About half of world oil production results from waterflooding. The remaining resources, however, are more viscous and less amenable to waterflood as conventional oil reserves are produced. In offshore and Arctic environments improved methods of cold production for viscous oil are needed because the introduction of heat to thin viscous oil appears to be unlikely. Unfavorable mobility ratio and sweep is modified by use of polymer solutions. Of the various EOR polymer formulations, newly developed associative polymers show special promise. We investigate pore and pore network scales because polymer solutions ultimately flow through the pore space of rock to displace oil.
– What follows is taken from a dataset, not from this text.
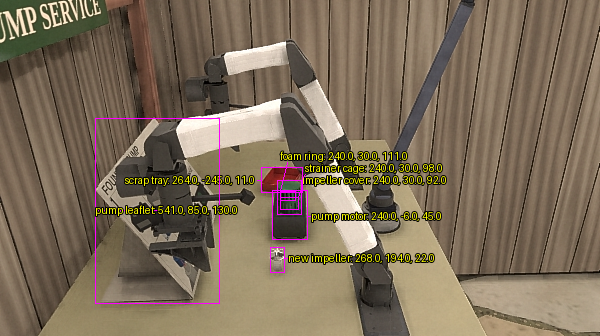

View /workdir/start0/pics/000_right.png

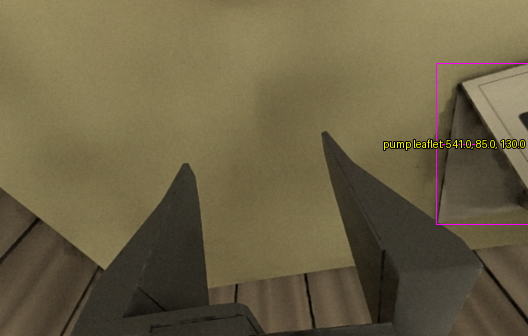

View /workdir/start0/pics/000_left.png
We conduct and monitor optically water/oil and polymer solution/oil displacements in a two-dimensional etched-silicon micromodel. The micromodel has the geometrical and topological characteristics of sandstone. Conventional hydrolyzed polyacrylamide solutions and newly developed associative polymer solutions with concentrations ranging from 500 ppm to 2500 ppm were tested. The crude oil had a viscosity of 210 cP at test conditions. Our results provide new insight regarding the ability of polymer to stabilize multiphase flow. At zero and low polymer concentrations, relatively long and wide fingers of injectant developed, leading to early water breakthrough and low recoveries. At increased polymer concentration, a much greater number of relatively fine fingers formed. The width to length ratio of these fingers was quite small and the absolute length of fingers decreased. At a larger scale of observation, the displacement front appears to be stabilized; hence, recovery efficiency improved remarkably. Above a concentration of 1500 ppm, plugging of the micromodel by polymer and lower oil recovery was observed for both polymer types. For tertiary polymer injection that begins at breakthrough of water, the severe fingers resulting from water injection are modified significantly. Fingers become wider and grow in the direction normal to flow as polymer solution replaces water. Apparently, improved sweep efficiency of viscous oils is possible (at this scale of investigation) even after water flooding. The associative and conventional polymer solutions improved oil recovery by about the same amount. The associative polymers, however, showed more stable fronts in comparison to conventional polymer solutions.